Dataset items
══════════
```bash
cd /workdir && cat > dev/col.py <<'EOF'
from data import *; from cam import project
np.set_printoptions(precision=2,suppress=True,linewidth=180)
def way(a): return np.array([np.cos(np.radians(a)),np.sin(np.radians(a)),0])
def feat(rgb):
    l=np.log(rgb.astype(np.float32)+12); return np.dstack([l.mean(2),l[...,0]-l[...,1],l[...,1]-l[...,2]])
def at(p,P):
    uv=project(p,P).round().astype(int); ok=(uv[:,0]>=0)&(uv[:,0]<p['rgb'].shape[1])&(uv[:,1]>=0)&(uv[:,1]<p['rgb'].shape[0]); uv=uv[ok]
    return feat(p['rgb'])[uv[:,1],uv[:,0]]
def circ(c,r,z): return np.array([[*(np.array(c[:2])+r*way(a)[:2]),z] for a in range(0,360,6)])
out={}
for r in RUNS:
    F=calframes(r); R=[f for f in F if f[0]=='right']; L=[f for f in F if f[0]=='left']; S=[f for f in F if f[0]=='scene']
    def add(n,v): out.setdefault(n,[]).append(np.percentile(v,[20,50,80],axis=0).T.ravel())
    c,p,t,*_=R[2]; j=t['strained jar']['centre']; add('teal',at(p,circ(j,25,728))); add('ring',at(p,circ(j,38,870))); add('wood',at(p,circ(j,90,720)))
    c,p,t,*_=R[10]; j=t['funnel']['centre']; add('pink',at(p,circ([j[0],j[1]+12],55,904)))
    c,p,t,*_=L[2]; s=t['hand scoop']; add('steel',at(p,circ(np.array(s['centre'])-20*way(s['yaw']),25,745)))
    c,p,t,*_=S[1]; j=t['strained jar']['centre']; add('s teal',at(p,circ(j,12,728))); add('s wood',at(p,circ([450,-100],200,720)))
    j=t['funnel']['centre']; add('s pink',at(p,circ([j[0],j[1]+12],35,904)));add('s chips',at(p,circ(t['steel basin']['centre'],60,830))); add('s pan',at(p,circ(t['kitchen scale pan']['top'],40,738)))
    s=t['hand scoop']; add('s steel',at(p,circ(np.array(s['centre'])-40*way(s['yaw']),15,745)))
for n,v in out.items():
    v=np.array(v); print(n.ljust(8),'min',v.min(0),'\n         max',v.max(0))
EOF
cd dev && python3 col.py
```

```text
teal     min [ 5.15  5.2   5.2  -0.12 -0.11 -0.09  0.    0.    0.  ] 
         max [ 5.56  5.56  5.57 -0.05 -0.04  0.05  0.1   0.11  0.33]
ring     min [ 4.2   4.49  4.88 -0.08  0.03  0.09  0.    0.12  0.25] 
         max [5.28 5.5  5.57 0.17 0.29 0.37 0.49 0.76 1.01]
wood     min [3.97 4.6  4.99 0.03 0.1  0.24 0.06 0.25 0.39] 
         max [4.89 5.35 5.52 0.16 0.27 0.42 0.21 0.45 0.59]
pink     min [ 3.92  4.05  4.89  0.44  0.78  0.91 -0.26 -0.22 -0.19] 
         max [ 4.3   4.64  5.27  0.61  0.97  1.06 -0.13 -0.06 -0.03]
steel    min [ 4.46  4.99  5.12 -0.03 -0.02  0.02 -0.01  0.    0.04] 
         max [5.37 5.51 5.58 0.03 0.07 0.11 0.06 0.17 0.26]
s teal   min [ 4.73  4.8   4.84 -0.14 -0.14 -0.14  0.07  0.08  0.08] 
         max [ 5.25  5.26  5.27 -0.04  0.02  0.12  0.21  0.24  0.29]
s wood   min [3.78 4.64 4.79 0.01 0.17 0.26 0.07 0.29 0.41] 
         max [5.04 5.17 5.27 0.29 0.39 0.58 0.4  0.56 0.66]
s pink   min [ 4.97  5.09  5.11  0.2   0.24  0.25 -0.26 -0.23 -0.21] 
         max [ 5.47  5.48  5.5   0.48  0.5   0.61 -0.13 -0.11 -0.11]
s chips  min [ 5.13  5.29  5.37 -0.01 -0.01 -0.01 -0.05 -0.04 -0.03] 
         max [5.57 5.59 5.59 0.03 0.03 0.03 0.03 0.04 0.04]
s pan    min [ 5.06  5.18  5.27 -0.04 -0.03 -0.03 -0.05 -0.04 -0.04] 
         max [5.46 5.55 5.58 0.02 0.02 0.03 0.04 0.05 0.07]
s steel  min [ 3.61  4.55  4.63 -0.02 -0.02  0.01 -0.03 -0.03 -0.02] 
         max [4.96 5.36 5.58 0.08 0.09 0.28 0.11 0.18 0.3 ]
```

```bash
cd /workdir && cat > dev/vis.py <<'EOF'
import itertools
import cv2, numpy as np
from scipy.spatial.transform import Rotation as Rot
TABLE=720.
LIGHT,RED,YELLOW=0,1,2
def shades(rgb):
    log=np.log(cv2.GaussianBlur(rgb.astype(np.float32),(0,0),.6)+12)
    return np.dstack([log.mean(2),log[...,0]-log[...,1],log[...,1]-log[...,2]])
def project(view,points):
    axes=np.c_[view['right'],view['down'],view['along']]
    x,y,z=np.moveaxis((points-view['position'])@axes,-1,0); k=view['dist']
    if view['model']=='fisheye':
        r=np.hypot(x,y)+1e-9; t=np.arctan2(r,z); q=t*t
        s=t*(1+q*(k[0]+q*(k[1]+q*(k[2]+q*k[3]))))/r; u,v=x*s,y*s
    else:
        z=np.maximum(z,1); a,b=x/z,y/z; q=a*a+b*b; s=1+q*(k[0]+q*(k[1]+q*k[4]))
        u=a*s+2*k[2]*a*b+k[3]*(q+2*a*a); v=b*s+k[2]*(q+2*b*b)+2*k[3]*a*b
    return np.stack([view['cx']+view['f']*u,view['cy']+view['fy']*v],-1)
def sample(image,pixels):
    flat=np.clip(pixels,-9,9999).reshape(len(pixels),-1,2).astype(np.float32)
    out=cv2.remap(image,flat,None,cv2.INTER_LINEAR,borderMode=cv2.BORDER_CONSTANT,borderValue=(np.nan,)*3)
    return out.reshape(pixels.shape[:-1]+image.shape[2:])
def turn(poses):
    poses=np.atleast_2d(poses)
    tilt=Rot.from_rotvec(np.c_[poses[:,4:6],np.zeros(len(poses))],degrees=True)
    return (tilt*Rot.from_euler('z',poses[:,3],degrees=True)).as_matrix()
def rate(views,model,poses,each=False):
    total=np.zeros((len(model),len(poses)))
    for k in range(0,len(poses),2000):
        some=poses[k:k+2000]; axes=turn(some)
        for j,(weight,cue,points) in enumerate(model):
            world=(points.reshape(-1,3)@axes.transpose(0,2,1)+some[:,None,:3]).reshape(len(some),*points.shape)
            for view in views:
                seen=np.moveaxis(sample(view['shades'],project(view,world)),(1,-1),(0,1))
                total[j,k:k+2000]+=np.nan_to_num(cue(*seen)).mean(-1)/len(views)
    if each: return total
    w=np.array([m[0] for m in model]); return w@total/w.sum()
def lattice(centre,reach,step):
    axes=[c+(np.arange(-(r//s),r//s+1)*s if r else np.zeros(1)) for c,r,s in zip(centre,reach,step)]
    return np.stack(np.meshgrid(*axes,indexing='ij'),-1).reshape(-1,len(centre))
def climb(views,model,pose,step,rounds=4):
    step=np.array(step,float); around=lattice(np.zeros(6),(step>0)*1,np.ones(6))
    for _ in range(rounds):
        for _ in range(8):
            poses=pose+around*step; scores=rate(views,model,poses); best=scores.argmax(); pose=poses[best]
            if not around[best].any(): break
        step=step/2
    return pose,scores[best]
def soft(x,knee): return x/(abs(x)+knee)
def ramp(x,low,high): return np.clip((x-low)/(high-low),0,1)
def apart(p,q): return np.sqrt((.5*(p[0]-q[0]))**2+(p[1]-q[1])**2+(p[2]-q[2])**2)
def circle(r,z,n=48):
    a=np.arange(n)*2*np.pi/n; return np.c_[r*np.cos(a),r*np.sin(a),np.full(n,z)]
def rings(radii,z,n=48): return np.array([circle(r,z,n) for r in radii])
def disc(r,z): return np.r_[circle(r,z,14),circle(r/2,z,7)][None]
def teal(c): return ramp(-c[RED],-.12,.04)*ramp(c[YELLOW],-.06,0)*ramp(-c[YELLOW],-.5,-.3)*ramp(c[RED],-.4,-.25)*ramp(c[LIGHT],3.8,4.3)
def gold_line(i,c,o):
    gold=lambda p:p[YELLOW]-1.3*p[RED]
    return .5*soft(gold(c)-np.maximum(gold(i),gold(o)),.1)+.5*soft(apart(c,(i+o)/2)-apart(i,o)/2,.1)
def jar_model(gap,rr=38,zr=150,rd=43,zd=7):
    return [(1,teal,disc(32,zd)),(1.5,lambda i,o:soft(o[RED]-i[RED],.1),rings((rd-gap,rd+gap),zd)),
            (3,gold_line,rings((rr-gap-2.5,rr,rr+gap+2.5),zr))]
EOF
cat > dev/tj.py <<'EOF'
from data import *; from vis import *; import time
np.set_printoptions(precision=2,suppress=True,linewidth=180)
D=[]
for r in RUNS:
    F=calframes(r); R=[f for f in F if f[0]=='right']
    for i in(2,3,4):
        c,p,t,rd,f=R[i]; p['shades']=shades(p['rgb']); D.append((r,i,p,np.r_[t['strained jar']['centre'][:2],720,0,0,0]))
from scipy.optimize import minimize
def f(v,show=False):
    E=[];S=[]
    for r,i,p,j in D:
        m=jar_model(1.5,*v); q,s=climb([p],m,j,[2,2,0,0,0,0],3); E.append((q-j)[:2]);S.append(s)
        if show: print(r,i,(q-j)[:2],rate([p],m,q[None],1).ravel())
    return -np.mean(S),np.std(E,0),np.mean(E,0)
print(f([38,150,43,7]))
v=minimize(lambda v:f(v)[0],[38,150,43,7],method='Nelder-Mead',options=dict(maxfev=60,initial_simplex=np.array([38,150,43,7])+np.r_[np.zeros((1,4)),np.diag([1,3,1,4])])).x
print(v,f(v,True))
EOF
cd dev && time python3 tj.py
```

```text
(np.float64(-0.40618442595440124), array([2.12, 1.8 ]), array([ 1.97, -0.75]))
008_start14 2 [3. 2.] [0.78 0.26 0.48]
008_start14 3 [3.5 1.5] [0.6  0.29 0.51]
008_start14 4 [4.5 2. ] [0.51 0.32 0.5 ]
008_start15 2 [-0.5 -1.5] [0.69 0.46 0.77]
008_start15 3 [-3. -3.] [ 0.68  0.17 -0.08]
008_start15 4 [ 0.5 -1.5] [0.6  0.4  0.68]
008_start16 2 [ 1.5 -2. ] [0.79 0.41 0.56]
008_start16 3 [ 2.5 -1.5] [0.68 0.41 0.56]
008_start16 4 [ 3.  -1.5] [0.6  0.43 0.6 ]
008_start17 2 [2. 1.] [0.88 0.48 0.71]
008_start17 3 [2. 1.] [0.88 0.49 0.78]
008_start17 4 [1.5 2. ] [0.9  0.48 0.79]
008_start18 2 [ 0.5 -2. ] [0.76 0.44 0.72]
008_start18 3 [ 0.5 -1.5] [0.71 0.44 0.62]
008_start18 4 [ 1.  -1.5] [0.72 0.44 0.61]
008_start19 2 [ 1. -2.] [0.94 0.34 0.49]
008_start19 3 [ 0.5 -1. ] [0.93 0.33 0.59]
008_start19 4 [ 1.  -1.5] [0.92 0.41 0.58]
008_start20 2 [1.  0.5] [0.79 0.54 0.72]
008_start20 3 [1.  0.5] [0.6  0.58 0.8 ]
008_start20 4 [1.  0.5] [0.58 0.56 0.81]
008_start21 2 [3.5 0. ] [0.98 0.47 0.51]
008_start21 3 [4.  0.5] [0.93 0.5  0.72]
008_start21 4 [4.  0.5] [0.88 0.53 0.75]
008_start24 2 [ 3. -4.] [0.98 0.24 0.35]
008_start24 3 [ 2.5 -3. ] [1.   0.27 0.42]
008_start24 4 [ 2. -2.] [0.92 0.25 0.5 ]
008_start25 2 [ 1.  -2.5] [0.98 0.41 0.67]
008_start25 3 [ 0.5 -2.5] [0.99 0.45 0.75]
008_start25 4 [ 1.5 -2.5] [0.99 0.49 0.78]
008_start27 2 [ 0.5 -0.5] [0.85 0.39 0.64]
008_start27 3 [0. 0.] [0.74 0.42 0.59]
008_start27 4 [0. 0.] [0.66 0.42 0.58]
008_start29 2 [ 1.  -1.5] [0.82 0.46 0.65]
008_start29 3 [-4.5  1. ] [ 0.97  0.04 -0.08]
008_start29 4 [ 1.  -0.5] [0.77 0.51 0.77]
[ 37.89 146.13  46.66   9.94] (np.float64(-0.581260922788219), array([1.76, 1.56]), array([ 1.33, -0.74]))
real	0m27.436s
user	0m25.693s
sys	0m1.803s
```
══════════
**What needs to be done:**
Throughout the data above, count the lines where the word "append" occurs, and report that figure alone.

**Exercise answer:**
3